At times in the past the Americans have used minesweeping helicopters dragging sledges across the water to deal with the threat. At others they based special forces with helicopters on floating bases in the Gulf, ready to intercept Revolutionary Guard speedboats and mine layers.
They’ve also announced that they’re striking many craft that could be used for such missions. But as the picture accompanying this blog shows, all manner of civilian boats can be used in such missions, and like the drones damaging hugely expensive oil terminals, it only takes a small number of exploded mines to have a dramatic effect.
In truth though there have been some cultural problems on show here for a long time. CNOs and 1SLs (that’s Chiefs of Naval Operations, ie the US Navy boss or First Sea Lords, the British counterpart in matelot-speak) have a long list of pricier, shiny, items on their priority list; from carrier aviation to hunter killer submarines or air defence destroyers.

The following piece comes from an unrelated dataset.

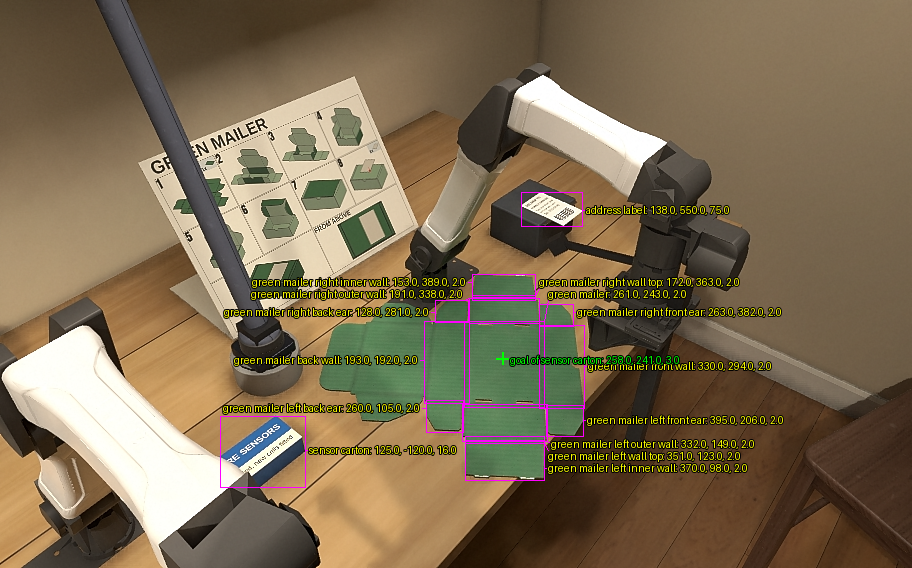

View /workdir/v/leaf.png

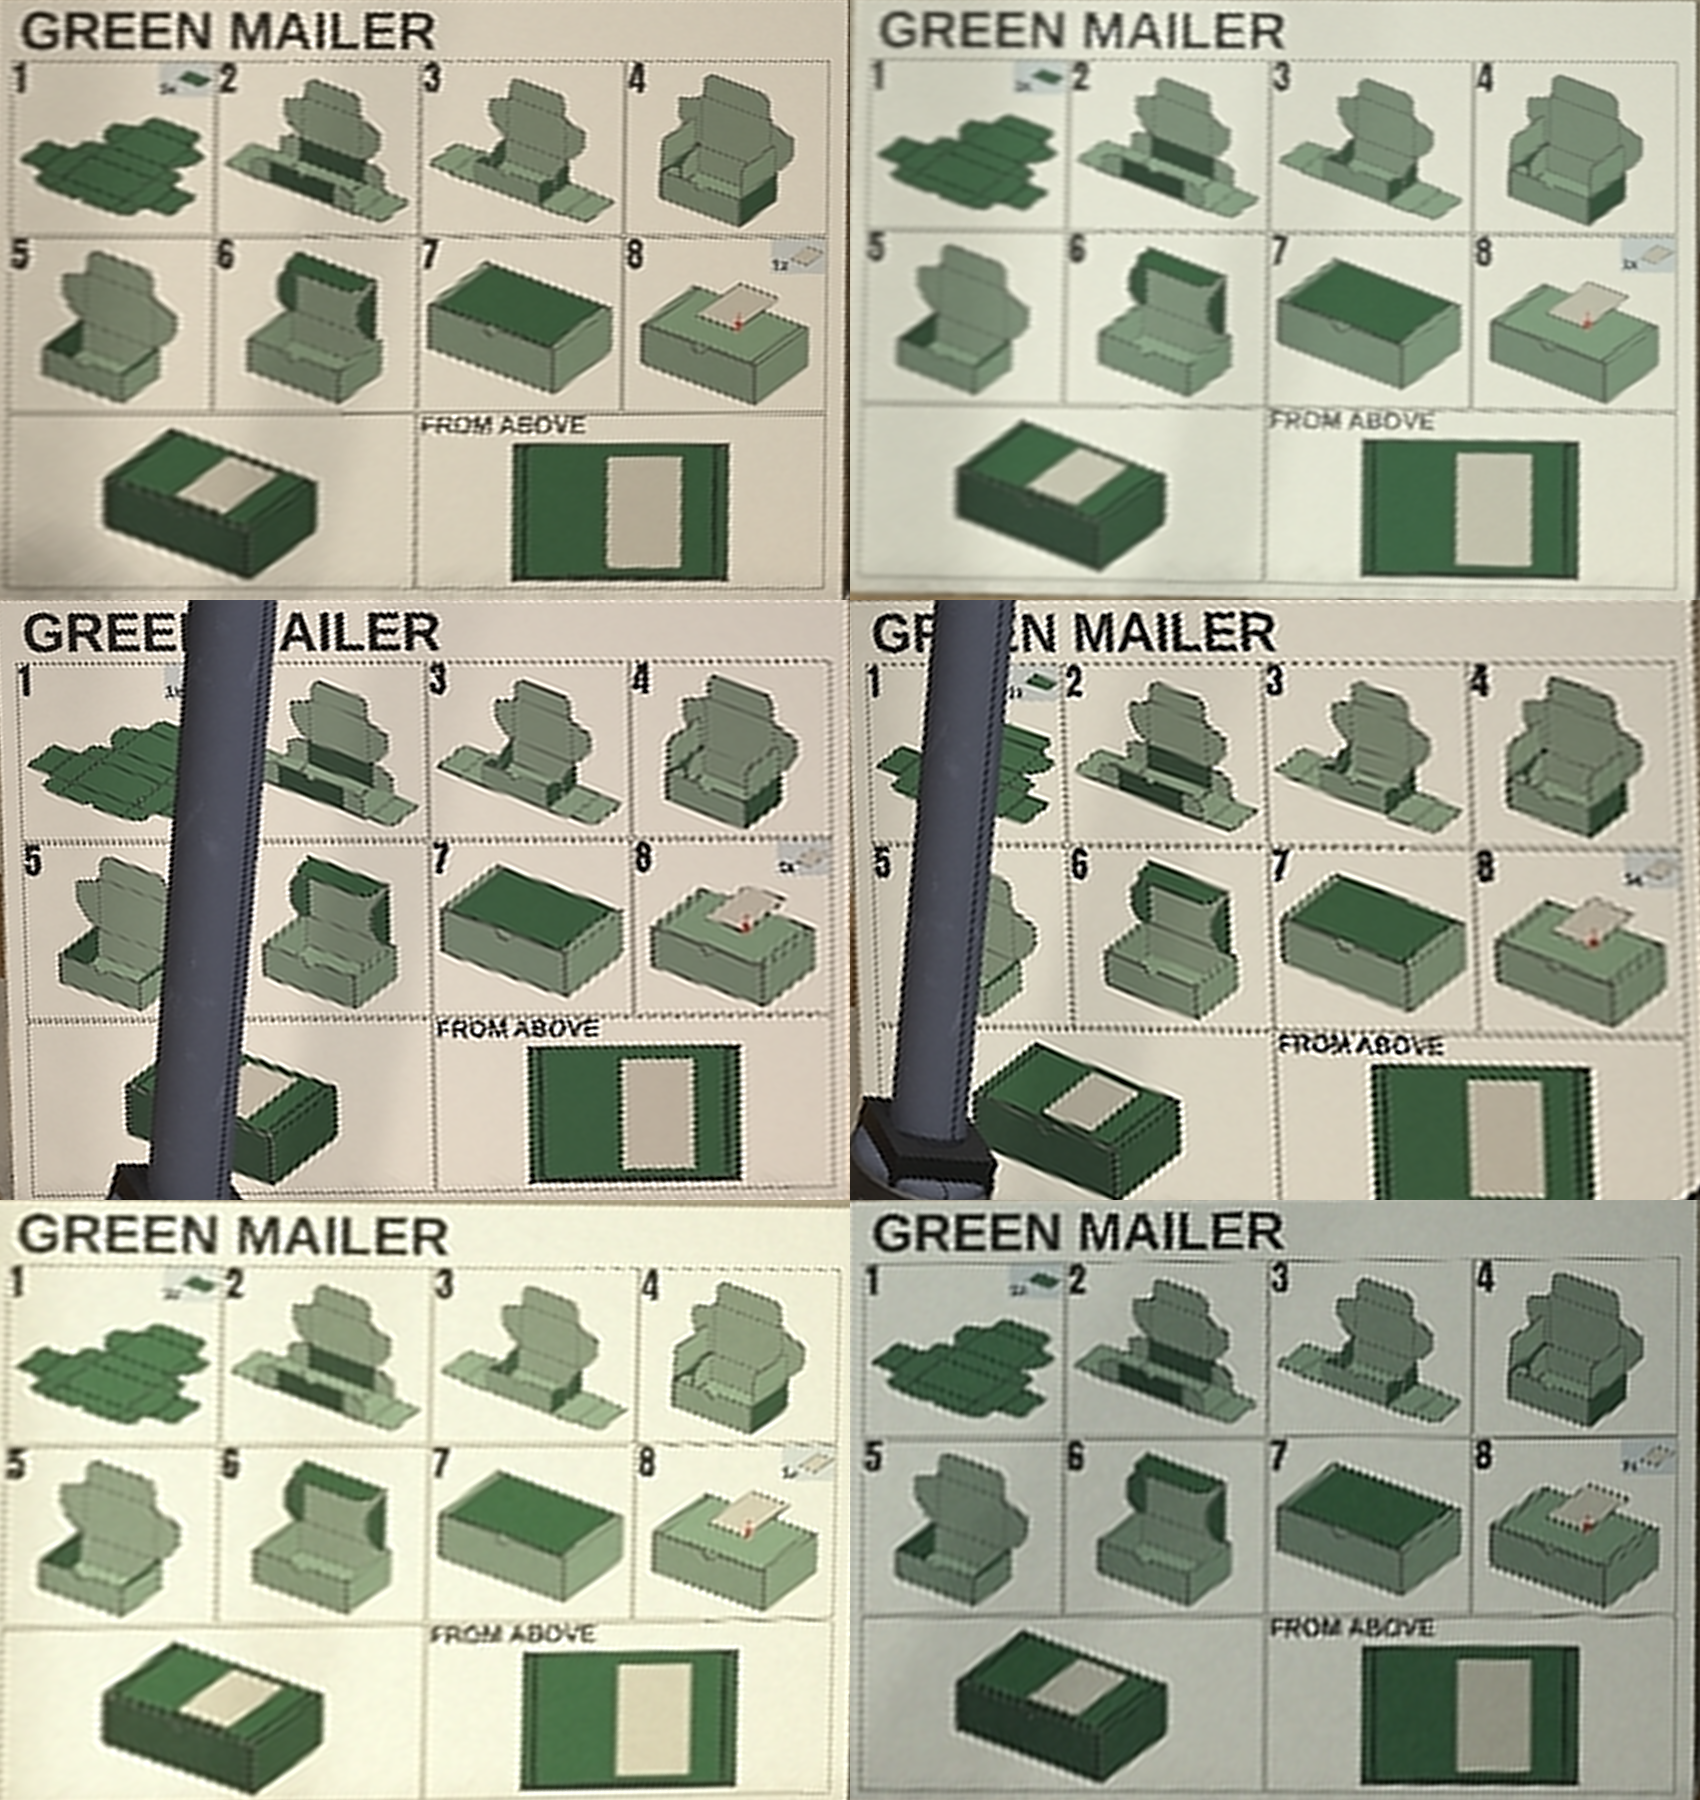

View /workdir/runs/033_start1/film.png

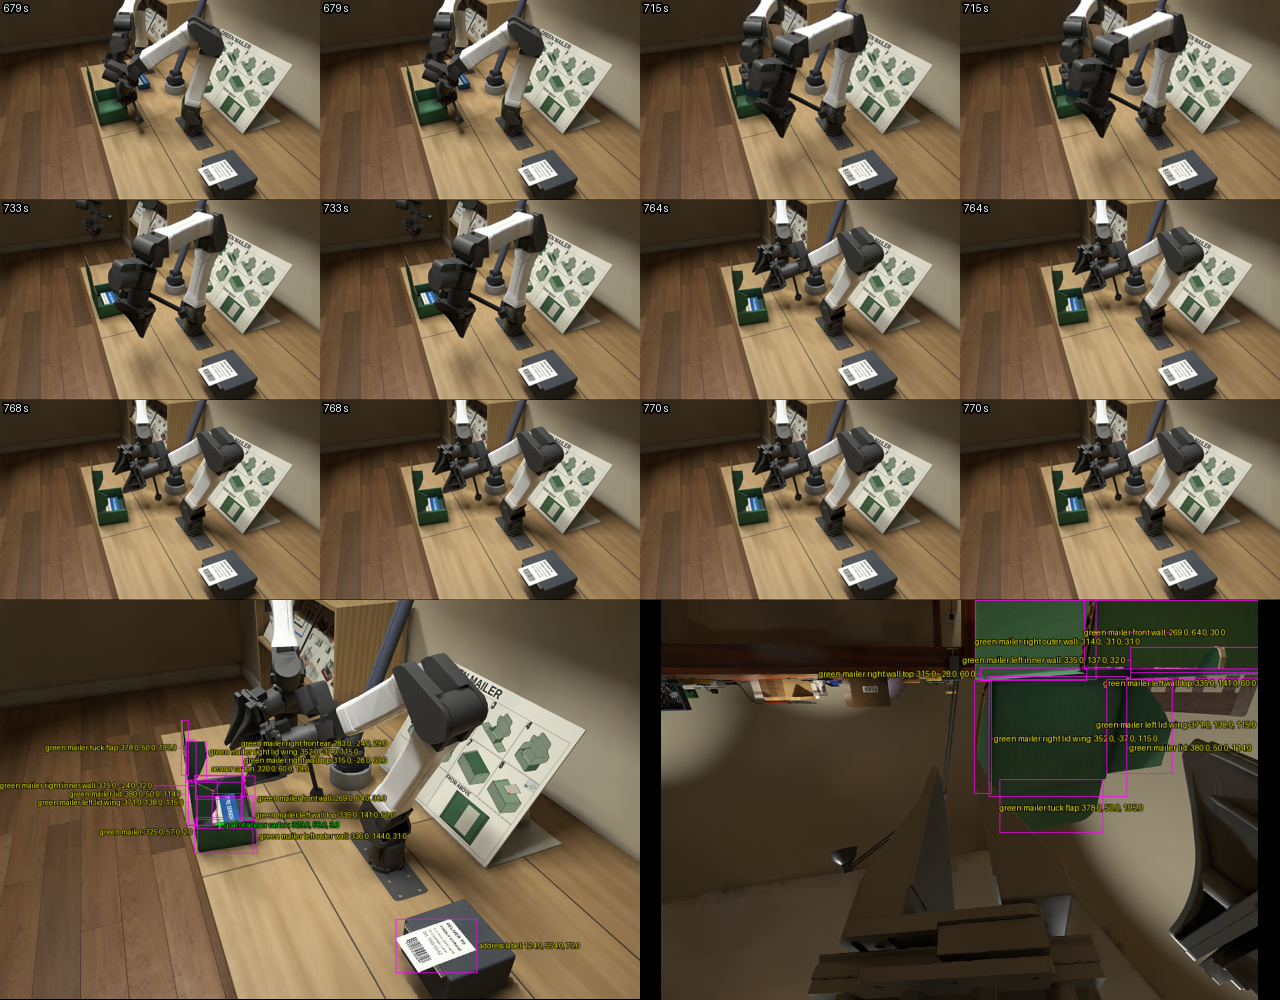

When it comes to lobbying the politicians for money, deploying the arguments about jobs saved, or plotting their own career path to advancement, ambitious admirals have long known where this is where it’s at. Mine hunting was a Cinderella branch in the US Navy, which is one reason why they appreciated having British expertise and back up in this.
In recent years however, the Royal Navy has been run by people who have time and again allowed ‘capability gaps’ to emerge as a way of leveraging future funding. When Nimrod maritime patrol aircraft went out of service, there were howls of anguish from many sea power advocates – how could we, as a maritime nation, have allowed our ability to patrol our waters be reduced to a crew member with binoculars looking out of the windows of a Hercules?
The tactics worked, pressuring the MoD to find the money to buy a new fleet of P-8 patrol planes from the USA. Something similar has happened with mine hunting – there is a plan to make use of support ships operating uncrewed submersibles to do this, but so far there’s just one of them and it’s still working up. Capability gaps are all very well then, until someone actually calls upon you to do your duty.
There are those on social media and the airwaves seeking to justify past mistakes by arguing that small mine hunting vessels would be sitting ducks in the Gulf and would require a naval task group to protect them from Iranian attack. There’s something to this, but it speaks to a bigger failure to make effective plans to thwart a closure of the Strait of Hormuz as well as the absence of sufficient investment in some of the means needed to do it.
There is a bigger crisis here of sea power in the way Britain and the United States long defined it.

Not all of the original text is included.